Karl-Anthony Towns è, senza alcun dubbio, il talento più cristallino presente a roster fra i Minnesota Timberwolves. Possedere un tale potenziale in una delle franchigie più in difficoltà a trovare una giusta alchimia comporta una serie di sottili intrecci fra voci di mercato, domande sul futuro e ansia da prestazione.

Per muoversi in un terreno così delicato, è importante partire da linee guida. In questo caso, da un semplice 3+2, visto e considerato che il 32 è anche il numero sulla schiena di Towns.


Due sono le parti in cui è necessario dividere un discorso preliminare. Prima di dedicare tutte le attenzioni atte a sciogliere il groviglio di argomenti fluttuanti attorno a Karl-Anthony Towns in quanto giocatore, è necessario un breve, ma doveroso, preambolo, dalla struttura bifida.

Partiamo dai problemi legati al virus. La stagione, o meglio l’ultimo anno, di KAT, ha visto intersecarsi con il microcosmo della pallacanestro il macrocosmo perpendicolare della vita familiare. Una serie di disgrazie ha infatti colpito le persone attorno al prodotto di Kentucky, tutte quante legate al Covid-19. Dall’inizio della pandemia, sono sette i parenti che Towns ha perso, inclusa la madre Jacqueline Cruz-Towns, deceduta il 13 aprile 2020.

Anche KAT ha dovuto affrontare le conseguenze del virus sul proprio corpo, saltando 13 partite dopo essere stato contagiato e riunendosi ai compagni solo il 10 febbraio scorso. Gli unici pilastri rimastigli fuori dal campo consistono nella sorella Lachelle, la fidanzata Jordyn Woods e nel padre, Karl Sr., che di recente ha potuto sostenerlo nuovamente dal vivo, dopo aver contratto a propria volta, e superato, il virus.

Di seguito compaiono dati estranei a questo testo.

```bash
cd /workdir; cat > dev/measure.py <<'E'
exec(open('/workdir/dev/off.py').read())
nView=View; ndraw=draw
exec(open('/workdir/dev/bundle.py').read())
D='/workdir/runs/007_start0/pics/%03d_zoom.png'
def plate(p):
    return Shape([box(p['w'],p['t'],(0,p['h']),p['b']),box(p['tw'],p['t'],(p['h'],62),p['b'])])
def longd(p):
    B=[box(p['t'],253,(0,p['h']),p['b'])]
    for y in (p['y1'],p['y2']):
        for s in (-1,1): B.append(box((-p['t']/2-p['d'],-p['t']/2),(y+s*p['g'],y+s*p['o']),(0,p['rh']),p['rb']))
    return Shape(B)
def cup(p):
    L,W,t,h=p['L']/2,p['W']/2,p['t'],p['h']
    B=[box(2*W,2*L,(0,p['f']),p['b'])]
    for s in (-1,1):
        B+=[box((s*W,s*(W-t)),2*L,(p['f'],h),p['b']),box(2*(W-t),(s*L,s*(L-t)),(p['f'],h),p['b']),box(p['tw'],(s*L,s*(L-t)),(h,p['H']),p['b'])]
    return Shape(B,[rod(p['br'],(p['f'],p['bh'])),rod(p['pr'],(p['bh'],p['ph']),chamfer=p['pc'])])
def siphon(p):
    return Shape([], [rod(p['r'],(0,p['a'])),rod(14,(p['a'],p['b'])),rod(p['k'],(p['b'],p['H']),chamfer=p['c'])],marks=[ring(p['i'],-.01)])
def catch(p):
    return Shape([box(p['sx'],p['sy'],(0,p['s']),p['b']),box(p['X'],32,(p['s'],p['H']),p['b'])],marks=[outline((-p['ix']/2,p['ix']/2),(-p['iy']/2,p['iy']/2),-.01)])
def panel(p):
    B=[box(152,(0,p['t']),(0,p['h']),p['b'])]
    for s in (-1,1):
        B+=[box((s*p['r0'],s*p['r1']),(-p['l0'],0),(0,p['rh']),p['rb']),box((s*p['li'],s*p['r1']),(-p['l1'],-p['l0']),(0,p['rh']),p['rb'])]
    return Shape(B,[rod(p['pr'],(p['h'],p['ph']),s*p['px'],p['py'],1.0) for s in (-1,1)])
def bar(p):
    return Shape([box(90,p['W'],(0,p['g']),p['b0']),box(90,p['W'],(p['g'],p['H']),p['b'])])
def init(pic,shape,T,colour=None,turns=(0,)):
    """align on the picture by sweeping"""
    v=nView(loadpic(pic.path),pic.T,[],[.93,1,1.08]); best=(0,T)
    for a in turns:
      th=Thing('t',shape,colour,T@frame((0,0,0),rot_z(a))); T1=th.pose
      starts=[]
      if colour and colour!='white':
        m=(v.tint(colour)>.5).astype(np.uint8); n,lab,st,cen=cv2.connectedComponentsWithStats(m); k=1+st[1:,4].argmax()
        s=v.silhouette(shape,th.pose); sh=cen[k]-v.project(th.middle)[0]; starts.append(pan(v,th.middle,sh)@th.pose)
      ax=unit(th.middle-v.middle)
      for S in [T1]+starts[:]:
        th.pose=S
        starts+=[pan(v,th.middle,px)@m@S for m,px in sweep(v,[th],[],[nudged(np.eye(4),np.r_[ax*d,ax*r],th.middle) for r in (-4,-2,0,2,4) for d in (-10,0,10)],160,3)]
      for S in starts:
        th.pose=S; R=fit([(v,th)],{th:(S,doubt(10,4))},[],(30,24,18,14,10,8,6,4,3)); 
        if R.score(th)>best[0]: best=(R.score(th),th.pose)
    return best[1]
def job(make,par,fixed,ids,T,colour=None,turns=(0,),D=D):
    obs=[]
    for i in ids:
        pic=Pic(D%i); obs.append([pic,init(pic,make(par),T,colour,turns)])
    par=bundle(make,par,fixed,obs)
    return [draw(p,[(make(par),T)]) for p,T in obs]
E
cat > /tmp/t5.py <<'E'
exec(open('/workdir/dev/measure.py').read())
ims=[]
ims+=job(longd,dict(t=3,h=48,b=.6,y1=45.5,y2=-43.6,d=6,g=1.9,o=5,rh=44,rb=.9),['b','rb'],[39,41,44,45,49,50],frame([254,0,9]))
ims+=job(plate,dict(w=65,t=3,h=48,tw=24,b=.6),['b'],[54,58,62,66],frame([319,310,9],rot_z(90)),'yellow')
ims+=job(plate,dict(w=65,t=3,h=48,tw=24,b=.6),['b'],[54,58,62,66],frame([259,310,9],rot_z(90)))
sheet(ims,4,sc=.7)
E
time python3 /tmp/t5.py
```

Tutto questo potrebbe sembrare irrilevante per quel che riguarda l’impatto sul parquet, ma non è così. Non per KAT, almeno. Il supporto della madre è sempre stato importante nell’evoluzione della sua personalità cestistica, tanto che il suo stesso amore per il gioco era legato alla figura di Jackie:

“Gioco a pallacanestro principalmente perché amo vedere i membri della mia famiglia guardarmi praticare un gioco in cui sono molto bravo e da cui ottengo successo. Mi ha sempre portato un sorriso vedere mia madre a bordo campo o in tribuna e divertirsi alle mie partite… Sarà dura giocare.” (Karl-Anthony Towns)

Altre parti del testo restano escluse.